AP, Reuters: Two looks at two space programs struggling with money and technology woes

Wednesday, November 16th, 2011

NASA and its Russian equivalent, Roscosmos, once rivals of roughly comparable skill, achievement, and valor, have long since gone down separate paths. But each still carries historic weight, harbors grand ambitions, and faces high hurdles if it is to achieve them. By happenstance, more or less, the world’s two major wire services are carrying separate and sympathetic looks at their situations – and don’t give partisans of either a whole lot to applaud.

  • AP – Seth Borenstein: Wanted: Astronauts; Missing: US rockets to fly them ; And recent hirees, one learns, are still enthusiastic to start their space faring careers. Even if it is on a Russian Soyuz or, in a few years, maybe a man-rated Dragon space capsule from private company SpaceX.
  • Reuters – Alissa de Carbonnel: Analysis: Botched Mars mission shows Russian industry troubles ; You think NASA has problems? One presumes, of course, that even at its low ebb, the Russians have gotten the Soyuz launchers and spacecraft honed to a high operational polish. That image up there was filed by Reuters, but could have easily illustrated the AP story.

- Charlie Petit

 

Time Magazine: On the other hand, maybe the Solyndra example’s lesson is simple: Win some, lose some, play on.

Wednesday, November 16th, 2011

Ah, a counter-example. A recent post here took issue with what looked like one-sided reporting at both the NYTimes and Washington Post on government subsidies and sweetheart loans to clean energy.
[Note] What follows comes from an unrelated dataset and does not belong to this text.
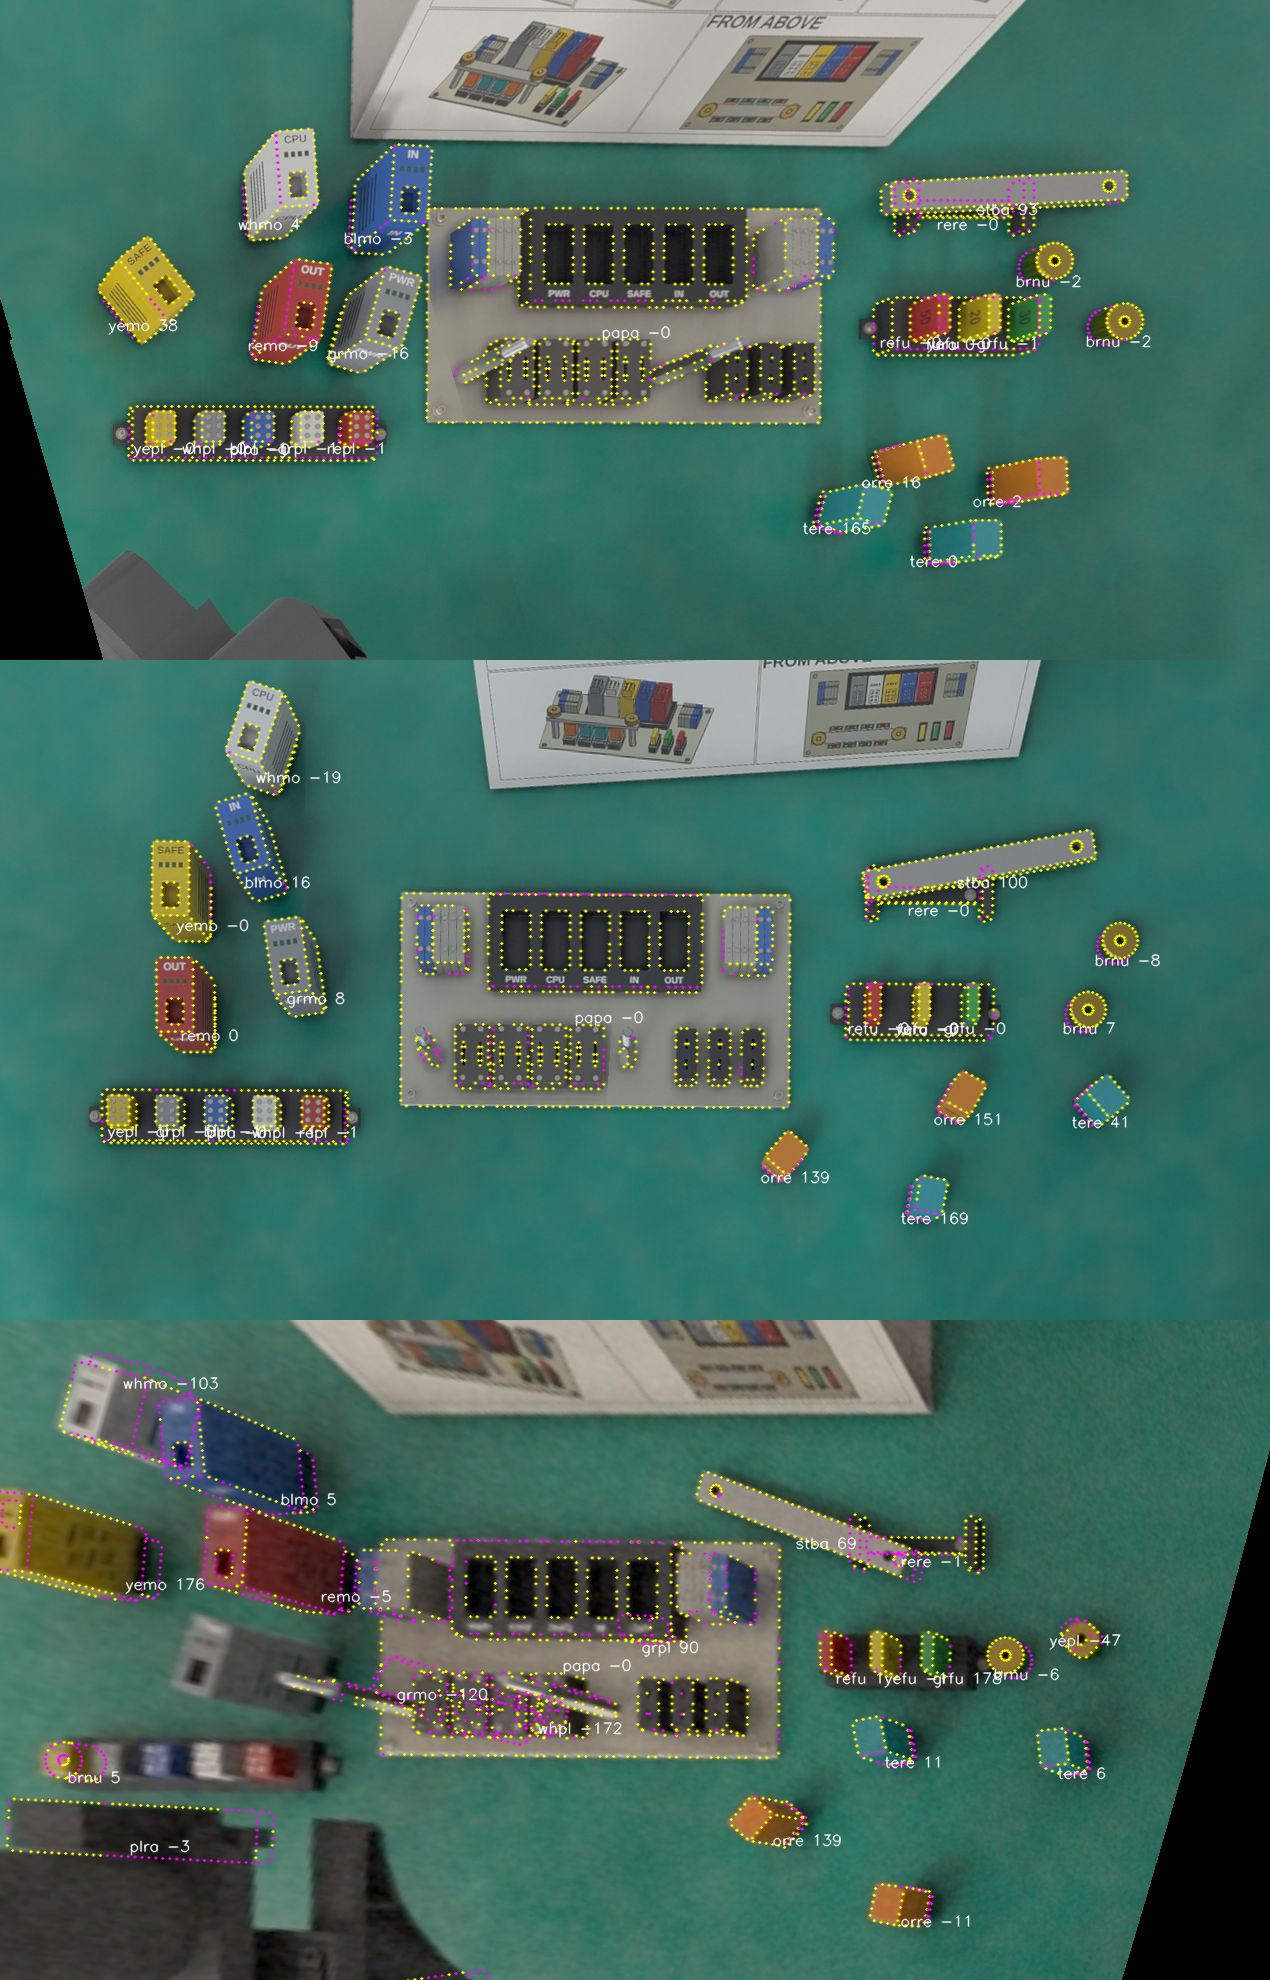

Both had their facts straight, listing examples of money wasted after government decides to interfere with the unfettered market to tilt industry toward behaviors that seem more socially useful. Both stories were exlcusively on efforts that have failed, or smell fishy, and provided nothing on the larger context of overall success or failure of such tactics. The question is not whether there are losers, but whether the batting average is high enough to make the tactic an overall winner. Sure, Solyndra could have used better vetting before getting that loan. It doesn’t mean they’re all lemons.

So now along comes Time Magazine and staffer Bryan Walsh with this head: Does the US Spend Too Much on Green Energy – or Not Enough? This one – apparently a blog that thus and presumably won’t be in the print issue – may lean overtly to the “not enough” option. But  it comes closer than did the earlier noted stories to balanced reporting, giving readers a broader perspective for judging individual outcomes. Walsh explicitly names the NYT and Washington Post articles as a reason he wrote one of his own. Walsh is clearly plugging continuation of government intervention on the side of green energy. By the end of the piece, he has shifted to first person. A more dispassionate voice would be better. But he does put things in perspective, such as when he declares, “It’s not as if the private sector necessarly has a better track record then the government when it comes (to) energy investments.” He also jumps on conservative politics in the US, which seems oblivious to waste in government spending for one industry – the one that arms the Pentagon – as vital to jobs and to national interests, while brooking no federal button-pushing in such sectors as energy and transportation.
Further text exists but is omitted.